Nightingale’s action in Crimea created an icon: She raised independent philanthropical funding for her operation. She recruited and trained a company of nurses and held them to strict discipline. She designed a pre-fabricated hospital ward and shipped it to theater. She built her own hot laundry, kitchens, and supply lines. Above all, Nightingale recognized that Administration saves more hospital patients than the best medical science. Years before the germ theory of disease was confirmed by Louis Pasteur and Joseph Lister, Nightingale enforced an obsessive commitment to sanitation. She, along with Ignaz Semmelweis, is considered a pioneer of hand washing.

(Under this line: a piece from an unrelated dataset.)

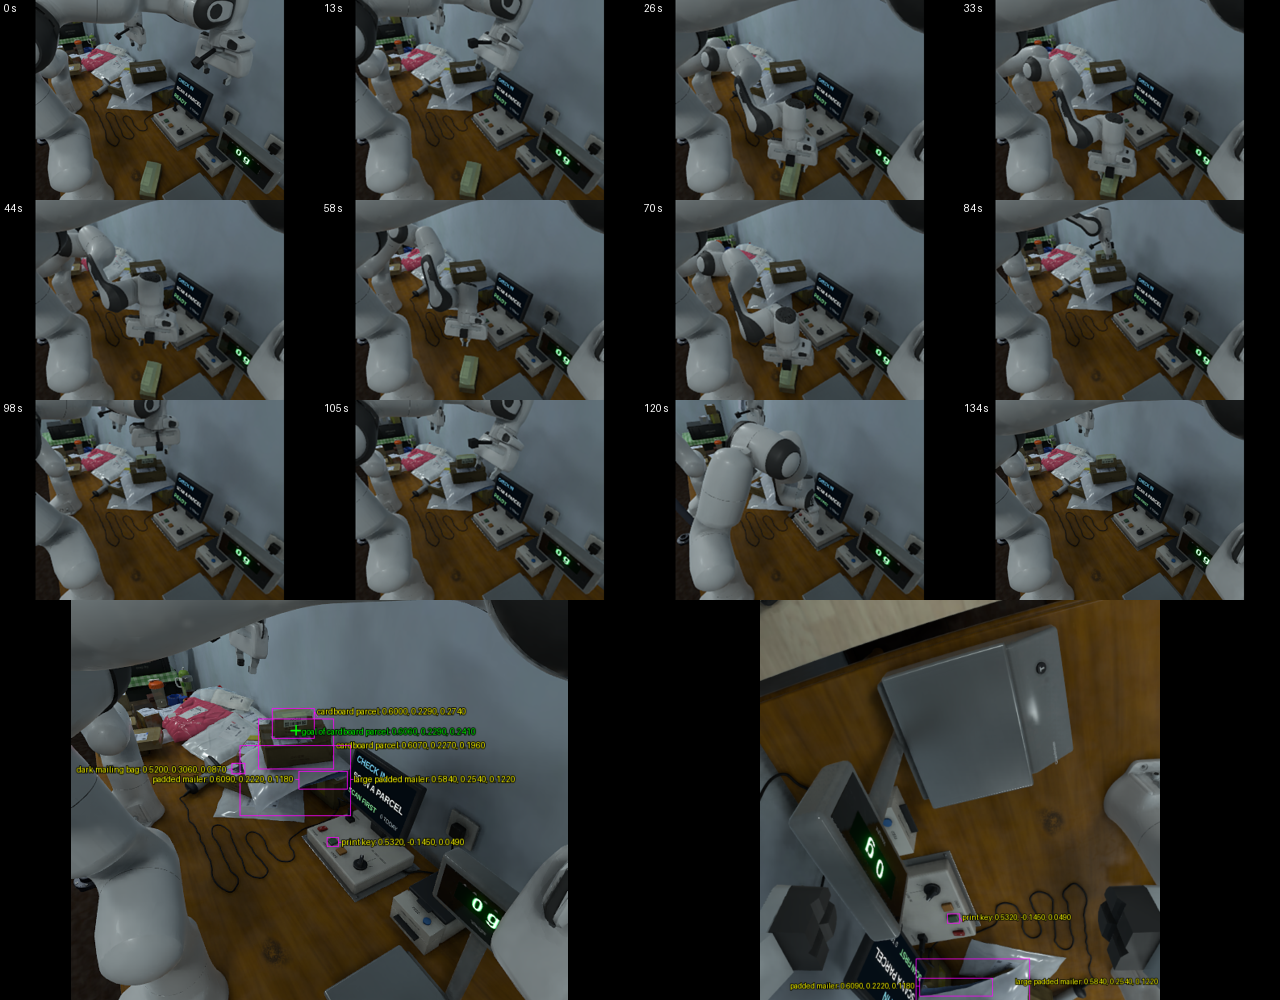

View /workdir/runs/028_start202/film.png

And all the while, Florence Nightingale was recording data.

After the war and back in England, Nightingale befriended William Farr, a physician, statistician, and data visualization pioneer. He helped her recognize the potential of the data she assembled in Crimea. They collaborated across a storm of statistical design innovations. Nightingale became obsessed with data quality and standardization. She orchestrated multi-year data collection efforts across the world using model survey forms of her own design. She considered the impact of secondary influences and developed a talent for posing provocative hypotheses. She became wary of the unintended harmful results of well-intentioned reform, often describing how the establishment of a foundling hospital for abandoned infants may result in an increase in the abandonment of illegitimate children.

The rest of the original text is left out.